English’s resignation ‘purely personal’
National leader Bill English says his decision to leave Parliament is a “purely personal decision”, tearing up as he mentioned the impact of his long political career on his family.
After weeks of speculation over English’s future, he announced on Tuesday morning he would resign as an MP effective February 27.
Flanked by National MPs, English told media the decision had come after careful consideration and discussions with his family over the summer.
His resignation had been a “purely personal decision” and not the result of any rumblings within the party’s caucus.
“Clearly I wouldn't be standing down if we were in government, if I was Prime Minister, but I’m satisfied I would have the support of my caucus through to 2020 if they could see I was determined to do that.”
English said he had no plans to nominate a successor, unlike his predecessor Sir John Key, but hoped the selection process would be conducted as well as it had been when he took over.
“I just have a vote like everyone else in the process and I suspect I might enjoy them coming to ask me for it.”
While the MPs standing behind English - almost all senior MPs or former ministers - hinted at a generational gap, he did not believe there needed to be a widespread changing of the guard.

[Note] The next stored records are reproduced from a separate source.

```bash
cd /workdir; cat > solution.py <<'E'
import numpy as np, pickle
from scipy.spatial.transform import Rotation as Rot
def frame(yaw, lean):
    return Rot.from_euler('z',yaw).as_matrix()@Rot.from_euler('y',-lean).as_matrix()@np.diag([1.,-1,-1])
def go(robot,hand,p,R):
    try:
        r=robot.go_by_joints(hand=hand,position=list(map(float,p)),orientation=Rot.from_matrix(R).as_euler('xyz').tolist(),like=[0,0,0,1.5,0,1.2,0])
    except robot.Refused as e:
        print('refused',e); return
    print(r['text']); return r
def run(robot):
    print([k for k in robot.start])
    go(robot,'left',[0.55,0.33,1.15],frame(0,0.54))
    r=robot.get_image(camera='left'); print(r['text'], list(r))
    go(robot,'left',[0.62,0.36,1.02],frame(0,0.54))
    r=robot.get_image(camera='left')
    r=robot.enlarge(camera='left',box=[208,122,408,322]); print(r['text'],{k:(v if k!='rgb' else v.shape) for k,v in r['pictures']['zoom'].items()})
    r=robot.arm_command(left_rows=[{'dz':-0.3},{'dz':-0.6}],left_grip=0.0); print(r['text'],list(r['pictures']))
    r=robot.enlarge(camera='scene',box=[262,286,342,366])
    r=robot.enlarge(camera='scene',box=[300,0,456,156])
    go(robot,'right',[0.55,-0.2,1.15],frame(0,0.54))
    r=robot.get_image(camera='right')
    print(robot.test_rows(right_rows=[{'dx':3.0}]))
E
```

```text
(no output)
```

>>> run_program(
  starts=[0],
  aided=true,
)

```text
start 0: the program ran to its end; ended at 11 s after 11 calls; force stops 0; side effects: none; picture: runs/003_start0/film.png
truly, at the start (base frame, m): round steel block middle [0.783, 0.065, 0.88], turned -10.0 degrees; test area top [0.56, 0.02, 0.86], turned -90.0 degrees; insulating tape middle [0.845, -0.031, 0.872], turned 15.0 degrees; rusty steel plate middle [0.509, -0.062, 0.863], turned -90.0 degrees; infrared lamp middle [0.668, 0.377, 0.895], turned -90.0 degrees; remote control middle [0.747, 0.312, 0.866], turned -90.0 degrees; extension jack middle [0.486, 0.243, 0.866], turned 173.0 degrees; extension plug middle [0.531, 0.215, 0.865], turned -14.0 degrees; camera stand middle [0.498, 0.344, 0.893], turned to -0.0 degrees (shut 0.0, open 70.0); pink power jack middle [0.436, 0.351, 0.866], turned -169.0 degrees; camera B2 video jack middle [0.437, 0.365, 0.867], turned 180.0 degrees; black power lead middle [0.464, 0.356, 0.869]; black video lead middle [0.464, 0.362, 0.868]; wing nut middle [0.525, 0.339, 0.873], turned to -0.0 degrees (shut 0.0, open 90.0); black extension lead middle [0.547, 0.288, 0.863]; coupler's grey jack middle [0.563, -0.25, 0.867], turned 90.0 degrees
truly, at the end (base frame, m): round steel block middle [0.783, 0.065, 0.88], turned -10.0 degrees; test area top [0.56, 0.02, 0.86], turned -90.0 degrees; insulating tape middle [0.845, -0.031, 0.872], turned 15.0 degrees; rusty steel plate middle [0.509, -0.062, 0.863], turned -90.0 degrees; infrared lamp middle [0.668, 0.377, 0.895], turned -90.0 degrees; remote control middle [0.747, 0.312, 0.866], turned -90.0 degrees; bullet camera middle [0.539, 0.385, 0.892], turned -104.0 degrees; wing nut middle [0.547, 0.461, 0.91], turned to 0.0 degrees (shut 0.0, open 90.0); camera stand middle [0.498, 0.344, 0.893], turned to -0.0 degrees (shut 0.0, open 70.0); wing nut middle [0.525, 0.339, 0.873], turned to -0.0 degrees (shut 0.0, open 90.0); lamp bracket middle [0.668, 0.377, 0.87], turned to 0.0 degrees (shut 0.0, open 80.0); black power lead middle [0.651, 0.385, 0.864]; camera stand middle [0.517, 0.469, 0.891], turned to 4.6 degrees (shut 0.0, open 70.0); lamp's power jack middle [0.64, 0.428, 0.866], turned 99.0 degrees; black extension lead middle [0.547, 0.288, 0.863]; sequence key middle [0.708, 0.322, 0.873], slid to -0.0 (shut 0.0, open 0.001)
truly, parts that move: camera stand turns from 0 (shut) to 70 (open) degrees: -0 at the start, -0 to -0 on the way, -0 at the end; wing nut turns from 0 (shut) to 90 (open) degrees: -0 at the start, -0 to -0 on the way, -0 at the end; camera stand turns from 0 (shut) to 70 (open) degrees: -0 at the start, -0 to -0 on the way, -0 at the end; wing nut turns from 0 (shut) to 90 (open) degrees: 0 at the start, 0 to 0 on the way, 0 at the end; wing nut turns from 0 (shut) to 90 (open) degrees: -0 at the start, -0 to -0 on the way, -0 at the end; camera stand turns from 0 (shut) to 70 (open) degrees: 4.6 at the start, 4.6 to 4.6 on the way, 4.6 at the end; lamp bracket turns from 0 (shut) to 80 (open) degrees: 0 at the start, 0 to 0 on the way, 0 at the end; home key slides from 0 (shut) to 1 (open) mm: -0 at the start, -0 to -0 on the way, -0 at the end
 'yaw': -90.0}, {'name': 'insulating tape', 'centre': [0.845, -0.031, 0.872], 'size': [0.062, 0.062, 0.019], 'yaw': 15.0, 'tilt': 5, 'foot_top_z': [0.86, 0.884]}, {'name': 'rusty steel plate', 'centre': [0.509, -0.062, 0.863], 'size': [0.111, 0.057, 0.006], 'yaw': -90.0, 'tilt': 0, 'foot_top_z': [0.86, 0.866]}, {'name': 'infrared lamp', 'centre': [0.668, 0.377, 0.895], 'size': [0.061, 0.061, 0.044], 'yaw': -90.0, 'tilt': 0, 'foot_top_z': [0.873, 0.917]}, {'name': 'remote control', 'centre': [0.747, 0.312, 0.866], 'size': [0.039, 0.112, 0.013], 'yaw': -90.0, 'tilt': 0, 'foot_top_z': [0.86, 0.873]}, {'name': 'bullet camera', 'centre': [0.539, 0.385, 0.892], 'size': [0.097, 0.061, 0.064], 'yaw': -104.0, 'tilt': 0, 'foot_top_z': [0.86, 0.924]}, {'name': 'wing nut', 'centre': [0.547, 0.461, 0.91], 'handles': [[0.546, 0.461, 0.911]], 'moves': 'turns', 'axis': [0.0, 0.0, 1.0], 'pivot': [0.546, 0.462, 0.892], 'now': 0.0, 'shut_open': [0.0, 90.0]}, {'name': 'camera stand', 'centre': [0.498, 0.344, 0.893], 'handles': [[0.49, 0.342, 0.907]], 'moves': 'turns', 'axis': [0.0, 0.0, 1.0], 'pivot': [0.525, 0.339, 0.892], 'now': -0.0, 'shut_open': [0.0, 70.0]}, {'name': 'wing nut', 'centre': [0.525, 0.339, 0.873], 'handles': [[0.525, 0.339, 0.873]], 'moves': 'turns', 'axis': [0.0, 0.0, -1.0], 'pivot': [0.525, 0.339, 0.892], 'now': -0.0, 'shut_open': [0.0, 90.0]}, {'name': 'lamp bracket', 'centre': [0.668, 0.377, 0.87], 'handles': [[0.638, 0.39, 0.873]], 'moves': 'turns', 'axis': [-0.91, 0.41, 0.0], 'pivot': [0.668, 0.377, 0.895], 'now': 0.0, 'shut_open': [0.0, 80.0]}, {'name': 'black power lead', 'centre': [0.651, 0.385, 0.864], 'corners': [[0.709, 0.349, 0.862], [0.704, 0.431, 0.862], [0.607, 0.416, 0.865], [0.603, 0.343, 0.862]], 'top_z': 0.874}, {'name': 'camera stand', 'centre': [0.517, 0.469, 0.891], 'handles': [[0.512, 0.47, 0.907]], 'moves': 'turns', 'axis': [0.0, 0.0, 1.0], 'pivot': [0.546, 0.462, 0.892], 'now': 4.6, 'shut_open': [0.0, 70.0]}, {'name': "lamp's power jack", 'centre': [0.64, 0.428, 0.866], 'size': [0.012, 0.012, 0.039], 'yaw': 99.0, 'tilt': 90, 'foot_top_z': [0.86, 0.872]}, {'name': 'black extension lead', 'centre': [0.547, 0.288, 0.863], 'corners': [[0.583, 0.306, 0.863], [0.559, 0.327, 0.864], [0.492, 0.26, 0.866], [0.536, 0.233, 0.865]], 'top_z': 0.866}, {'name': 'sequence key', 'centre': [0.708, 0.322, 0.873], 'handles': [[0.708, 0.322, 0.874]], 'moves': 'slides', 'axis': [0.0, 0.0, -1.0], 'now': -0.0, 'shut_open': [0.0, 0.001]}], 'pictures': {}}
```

“The caucus needs a balance of people who have fresh ideas and energy, but also people who know the big picture and see the longer term ... I think the caucus has a very good balance of that type of experience.”
English said he had many highlights from his time in politics, including steering New Zealand through the global financial crisis, leading health reforms in Jim Bolger’s National government, and serving as opposition education spokesman.
“I’ve been fortunate to be able to come to work every day with a sense of mission, but also work with a team of people who shared that sense of mission.”
“For all our time together as a family we have lived with ... we have lived with the demands of public service. Your strength and tolerance has enabled my career, I now look forward to a new life together.”
Thanking his family for their support during his 27-year career, English teared up and had a catch in his voice as he spoke about what they had gone through.
“For all our time together as a family we have lived with...we have lived with the demands of public service. Your strength and tolerance has enabled my career, I now look forward to a new life together.”
He said the time he spent with his family over summer had helped him make his decision.
“I spent quite a ton of time, for the first time in a long time actually, with no real political concerns, no need to get ready for the next Cabinet and time together with the family and that’s what I mean about it being a personal decision.
“This is more about myself and my family having spent most of my adult life, all of their lives with the demands of politics and I want the opportunity to be able to start again on a different life and for our family to be able to live without politics.”
He revealed that as part of keeping a balance between work and family life, he had not eaten at parliamentary restaurant Bellamy’s since 1996 - instead going home for dinner.
English’s deputy leader Paula Bennett - whose own position may be under threat - told media he had led National “incredibly well”.
"We're going to miss him a lot. I don't think New Zealand will ever appreciate the depth of his thinking."
English said he was confident the party would have a successor in place by the time he stood down on February 27, ahead of his valedictory speech on March 1.
Prime Minister Jacinda Ardern paid tribute to English in a statement, saying he had "worked tirelessly as Prime Minister, Deputy Prime Minister, Finance Minister, and Opposition Leader among his many public roles".
"Very few serve for so long at such a high level, but garner the respect of many."
Climate Change Minister and Green Party leader James Shaw praised English for his commitment and perseverance over his long career.
“Anybody who’s involved in politics is aware of the great personal sacrifice that is required to do this job, for both the politician and their loved ones."
Federated Farmers president Katie Milne described English as "a straight-up farm boy from Dipton" who many Kiwis could relate to.
"He demonstrated he wasn’t just an astute manager of the nation’s finances, but through his approach to social investment revealed he was a caring leader who really wanted to make a difference for the less well-off," Milne said.
However, New Zealand First leader Winston Peters was less charitable, saying simply that politics was "a rough game".
"I don't think he wants to know about sympathy or otherwise. He's a big, grown, aged man, so to speak, and he's always known how rough this game is because he's been part of it, and [been] in fact inside coups, and sooner or later it will come to haunt you...
"He's the person that stabilised things under a very flighty leader called John Key, he did the hard yards, so to speak, but in the end, if you look at the concretisation of wealth in so fewer hands in that period of time, this cannot be regarded as a period of success economically."
When rumours of a leadership change first started circulating in late January, English dismissed the talk as “a bit of gossip” and said he was confident he still held the support of many within the party.
"I’ve been involved in this caucus for a while and leader since late  and I have to say I’ve enjoyed more support in the caucus and the party membership and our supporters than ever…
"We can talk about the leadership any time we like, but in the end it’s about numbers and we’ve got some pretty good numbers - 44 percent of the public voted for us in the election, we’ve got 56 seats in Parliament, we remain larger than Labour and New Zealand First put together and we have every intention of maintaining those numbers."
The party put on a unified front at a two-day caucus retreat in Tauranga last week, but English had already decided it was the right time to move on.